The question of power then takes centre stage, and serves as an obvious explanation of why it is with no difference between the male and female vocal tract, differences of pitch are nonetheless associated with gender. Boys belong to hierarchically organised groups in which language is made to serve the maintenance of power. Girls are excluded from this, and tend to form close friendships instead, with a chiastic dichotomy of collaborative and competitive models becoming established. However women are clearly moving outside the co-operative stereotype, by adopting an assertive style in group interaction, and prosodic features more typical of men i.e. falls rather than rising intonation patterns, use of non-standard accents and swearing. Some very pertinent examples of this can be found in popular lyrics. Swearing has historically been common among male artists, but has increasingly been appropriated by women. To this, it may be objected that women are taking on masculine models and not vice versa. It may be replied that there is no need for women to permanently adopt anything, but rather to appropriate certain previously unavailable registers for certain very specific contexts. A co-operative model of speech is not only a stereotype in its own right, but is also blatantly unsuitable for some public contexts in exactly the same manner in which a competitive model is inappropriate for private conversation.

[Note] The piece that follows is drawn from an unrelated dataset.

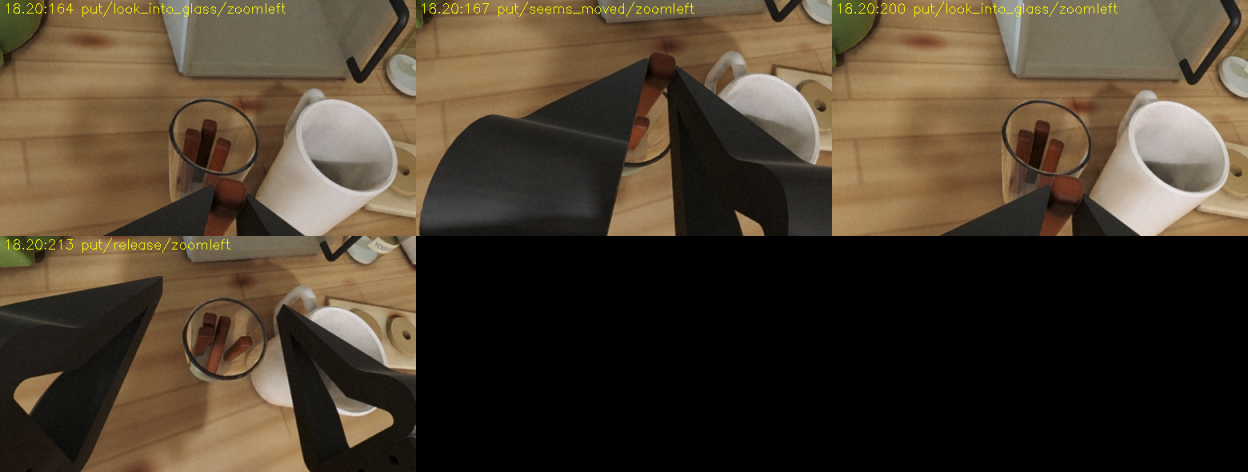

1. The term spinster having the following etymology: 'a woman of evil life and character; - so called from being forced to spin in a house of correction' and not merely a single elderly lady, which was the meaning that came to predominate later on. Bachelor also has certain notions of being impecunious or not of full status (hence bachelor of arts in academic parlance, as opposed to master of arts), but also shifted in meaning to concentrate on being unmarried.